Yet race is a two-way street even in opera. The Ethiopian princess Aida was given to white women without objection, until Price sang the role in San Francisco in 1957, though she had made her operatic debut earlier that same season in a “white” role in Poulenc’s Dialogues des Carmélites. The following year Price sang Aida under Herbert von Karajan in Vienna. Without entangling myself in the perpetual debate about Karajan’s Nazi past, suffice it to say that for Price this was the safest and most effective way through the color curtain in Europe, too.  (Price had declined Karajan’s invitation to sing Salome in La Scala the year before.) Price as Aida in the early years after the race barrier’s breach must have been a revelation, forcing audiences to ask themselves why they had been so long denied the pleasure not only of seeing a black woman playing the black princess, but of her voice in any number of other roles white or black.
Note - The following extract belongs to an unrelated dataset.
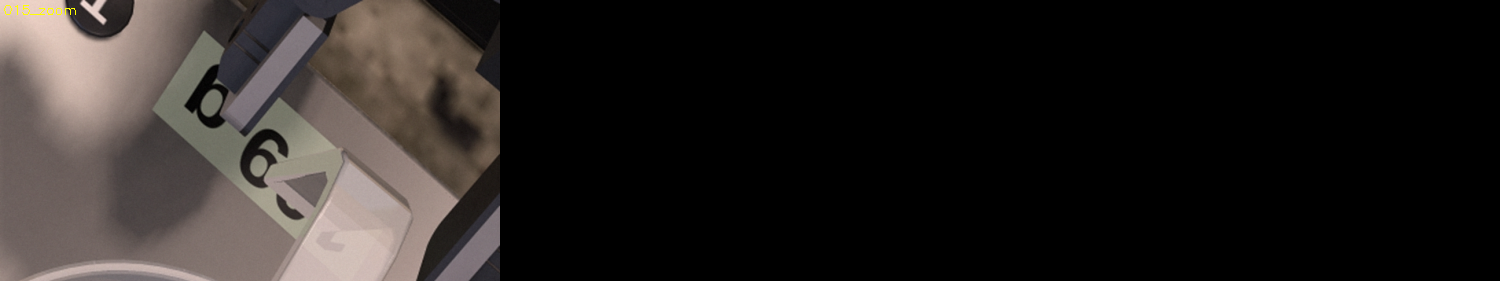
There is something profoundly dispiriting about recalling that the talents of the great actor and singer Paul Robeson were confined to a role written for him as a black man: Joe the Negro in Showboat.

The most adroit exploitation of the apparent dissonance between skin color and operatic role came in the 1995 Los Angeles Opera production of Debussy’s Pelléas et Melisande directed by Peter Sellars. The opera ran during the O. J. Simpson trial, and Sellars set the events of Pélleas in the immediate present, as following the implications of the the Aristotelian unities to their logical conclusion.  King Gollaud, who murders his young wife, was sung by the great black baritone Willard White. A white Bronco was parked on the stage. However controversial the production may have been, I found it to be not only to be a brilliant commentary on O. J. and L. A. and race, but a provocative reflection on race in the theatre as well.  I saw no African-Americans at Pélleas that evening, whereas that seasons’ Porgy and Bess, an opera decried by Duke by Ellington for its “lampblack negroisms,” brought in a large black audience.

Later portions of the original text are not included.